There seemed to be a distant voice behind me, and I ignored it, just staring at the person in front of me in a daze, and a sound of footsteps came from behind me, followed by an exclamation like an explosion.
"! Brother God, you, why are you back?! ”
A shadow flashed in front of me, quickly unlocked the door, and he walked in with the people behind him, his voice cold: "What I need to do is done." ”
I didn't know what to say at all, I still stood dumbfounded, and it took a long time for me to suddenly react, and the sadness and grievances that I had once felt broke out in an instant, and the tears were like opening the floodgates, and I couldn't stop it.
I still don't know what to say, what to do has been done, I don't want to ask, I don't want to understand, I suddenly feel that his return is enough.
He stopped in front of me and spoke in a voice that could only be heard by the two of us: "I remember you said you were most afraid of parting, so I came back." ”
I really wanted to give him a slap in the face, he gave despair when I was full of anticipation, he was far away when my heart was like ashes and almost crazy, and now I can finally accept it, I can let go, but he comes back and gives me new hope, or new despair.
He must hate me to death, otherwise why would he torture me like this?
But I knew he wasn't, so I couldn't beat him, it turned out that he understood, it turned out that he knew, I was really angry, I really hated him, but after hearing his words, I couldn't get angry anymore, I couldn't hate anymore.
I looked at the strap on his forehead, and somehow stretched out my hand, his gaze was still so calm, he didn't hide, and he didn't look strange, but my hand dropped the moment it touched the band.
Everything in the past swept away like a tsunami, it was really enough, I felt that I was so useless, I would forget all the pain I had when I saw him come back, I couldn't even bear to say the words of blame, I knew how painful I was, how could he not live in loneliness and darkness, how could I bear to blame him.
I was really poisoned by him, and when I saw him, I was not afraid of the most fearful, I stretched out my hand and touched his warm fingertips, and I saw his gaze resting on the jade on my chest, obviously stunned.

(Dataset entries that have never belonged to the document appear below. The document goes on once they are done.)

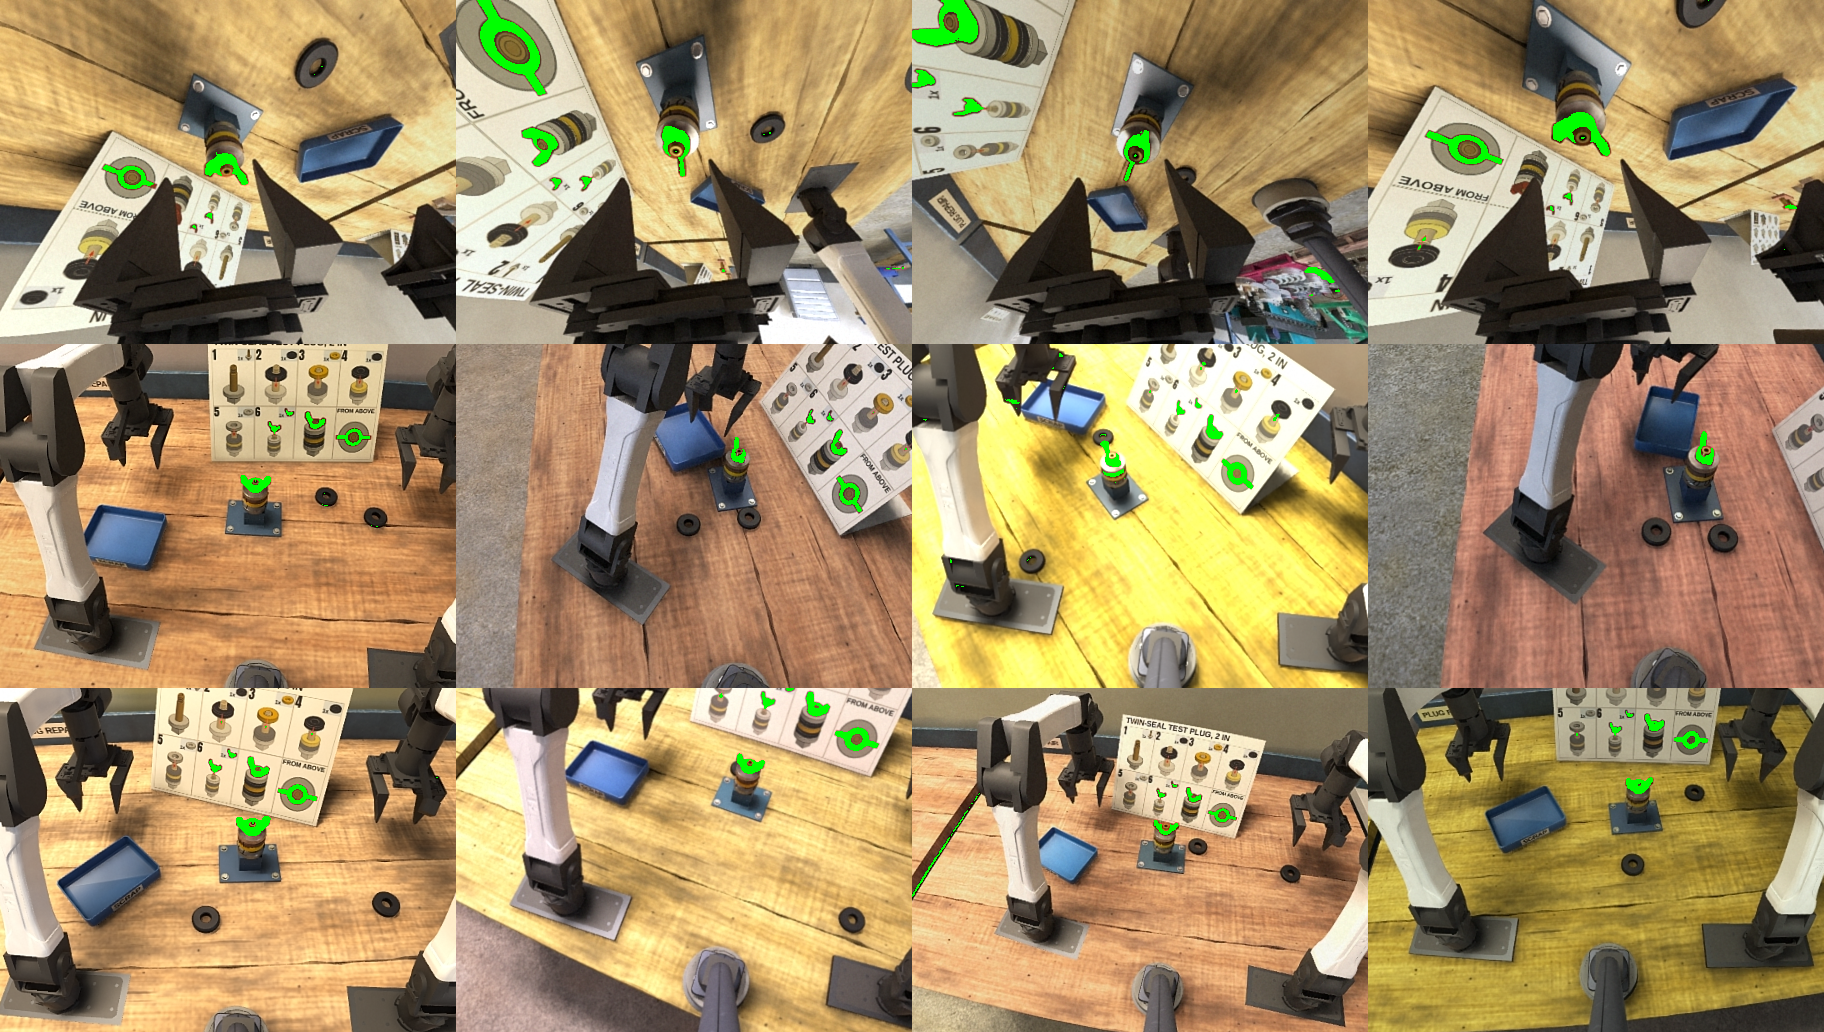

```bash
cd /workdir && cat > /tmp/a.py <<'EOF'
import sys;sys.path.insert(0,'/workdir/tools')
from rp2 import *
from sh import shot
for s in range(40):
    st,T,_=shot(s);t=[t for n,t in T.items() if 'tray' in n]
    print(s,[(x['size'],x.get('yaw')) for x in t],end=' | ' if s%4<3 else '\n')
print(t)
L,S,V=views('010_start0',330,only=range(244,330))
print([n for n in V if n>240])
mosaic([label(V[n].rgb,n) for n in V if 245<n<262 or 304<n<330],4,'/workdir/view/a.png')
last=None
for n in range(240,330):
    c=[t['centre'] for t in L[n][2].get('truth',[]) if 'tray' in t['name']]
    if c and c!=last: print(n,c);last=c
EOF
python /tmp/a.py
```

I grabbed his hand and brought his index finger to my lips, and under his astonished gaze, I bit down hard, and the salty blood flowed through the tip of my tongue, and it was hot like him, and I let go of his hand and said in the calmest voice possible: "Now we are the same." ”
Now that we're the same, you'll never leave again.
The astonishment in his eyes had not faded, I could only feel that there was something different, but I could not perceive what was different, I saw that the wound on his fingertip that had been bitten by me was healing at a speed visible to the naked eye, and soon turned into a shallow tooth mark.
"I won't go any more, I've done what needs to be done." He spoke softly, as if he could read my thoughts.
My nose was sore, and I quickly pulled out a few tissues from the dining table next to me, and wiped away my tears, enough is enough, really enough, when all expectations become reality, what more can I ask for, it doesn't matter, no matter how painful it was, it's all gone, what could be better than now, why should I cry.
I don't want him to feel weird, I don't want to scare him away, I don't know how determined and courageous he used to come out to us, I just want him to know that we are the same, we can accept him, we won't treat him as an outlier, I know he is worried in his heart, even if he is standing in front of me now, he is afraid.